During our conversation yesterday, someone remarked how wonderful it was that Jesus was always sharing a meal with someone in the Gospels. I pointed out that in the culture of that time, to be ‘at table’ was a powerful, familial symbol. By sharing meals with tax collectors and sinner, Jesus was saying, ‘These are my family’. That symbol was reinforced by his teaching about neighbourliness in the Parable of the Good Samaritan. And, of course, within the Christian tradition, the way we best express our neighbourliness is by sharing the meal of Bread and Wine. Meals can be powerful symbols indeed.
We just need to figure out how to make it symbolic of our society and relationship with nature as well.
‘You are what you eat’ goes the old saying. Perhaps, then, the world we want to make in the future is shaped in part by the kind of meals we enjoy in the present.
“Industrialism…has been from its beginnings in a state of riot. It is based squarely upon the principle of violence towards everything on which it depends, and it has not mattered whether the form of industrialism was communist or capitalist; the violence towards nature, human communities, traditional agricultures, and local economies has been constant.”
Wendell Berry, ‘In Distrust of Movements’
Christians believe that human beings are broken. On the one hand, we’re dust breathed into life by Love, capable of compassion, generosity, kindness, and joy. On the other hand, we’re fallen creatures who bend our selfish wills against our Creator, creation, and each other. Nobility and savagery sit side by side in every human heart.
In one of his sermons, Rowan Williams, the former Archbishop of Canterbury, portrays these two tendencies as opposing impulses of identity: to identify ourselves either with or against the other. In our better moments, we identify ourselves with God, with the created world, and with our neighbours–this is love. In our worse moments, we identify ourselves against God, against the created world, and against our neighbours–this is pride. The first is an act of peace, the second an act of violence.

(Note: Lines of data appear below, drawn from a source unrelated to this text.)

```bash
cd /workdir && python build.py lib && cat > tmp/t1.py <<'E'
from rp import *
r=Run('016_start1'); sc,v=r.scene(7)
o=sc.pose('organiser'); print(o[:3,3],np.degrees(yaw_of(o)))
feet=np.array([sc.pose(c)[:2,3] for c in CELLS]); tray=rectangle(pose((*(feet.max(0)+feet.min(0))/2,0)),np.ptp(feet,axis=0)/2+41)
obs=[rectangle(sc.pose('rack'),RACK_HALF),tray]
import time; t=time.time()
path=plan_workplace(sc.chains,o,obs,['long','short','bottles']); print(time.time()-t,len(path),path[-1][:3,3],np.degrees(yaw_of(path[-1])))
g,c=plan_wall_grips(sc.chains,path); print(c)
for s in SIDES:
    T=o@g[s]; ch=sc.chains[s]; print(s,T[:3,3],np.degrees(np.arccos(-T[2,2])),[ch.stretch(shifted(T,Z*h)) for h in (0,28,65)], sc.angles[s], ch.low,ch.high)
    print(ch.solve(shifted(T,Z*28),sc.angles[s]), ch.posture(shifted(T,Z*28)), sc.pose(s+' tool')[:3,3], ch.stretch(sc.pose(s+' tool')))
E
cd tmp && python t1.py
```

As the quote from Wendell Berry at the start of this post argues, from one perspective the Industrial Revolution can be seen as being based on ‘the principle of violence towards everything on which it depends.’ People like C.S. Lewis, Jacques Ellul, and R.S. Thomas tried to draw people’s attention to the dangers of the ‘Machine,’ by which they meant the development of technological means for imposing the human will on more and more of the natural world. Through technology, so the old rhetoric goes, humankind can break through the limits imposed on us by nature and fashion a world of our own making. Nature was no longer something with which we had to cooperate (like it or not) but that which must be conquered and dominated for our own good–be that economic prosperity, public health, the enlightenment of ‘backwards’ people, or the enrichment of the powerful.
Throughout his many essays, Berry points out the absurdity of believing that violence enacted on the present will lead to a better future,
“We do as we do, we say, ‘for the sake of the future’ or ‘to make a better future for our children.’ How can we hope to make a good future by doing badly in the present, we do not say. We cannot think about the future, of course, for the future does not exist: the existence of the future is an article of faith. We can be assured only that, if there is to be a future, the good of it is already implicit in the good things of the present.”
Or as Jesus says, ‘Therefore do not be anxious about tomorrow, for tomorrow will be anxious for itself.’ One of the reasons for this is that because the future is only a fiction, it can be used to excuse all sorts of villainy in the present. The ends justify the means. After two hundred years, we’ve become thoroughly accustomed to the idea of putting up with ugliness and inhumanity in the present in the belief that we’re thereby progressing towards a bright future. That future will assuredly be achieved by identifying ourselves against the world in which we belong and overcoming it.
Once we transcend distance, physical limitations, and death itself we can finally live like gods.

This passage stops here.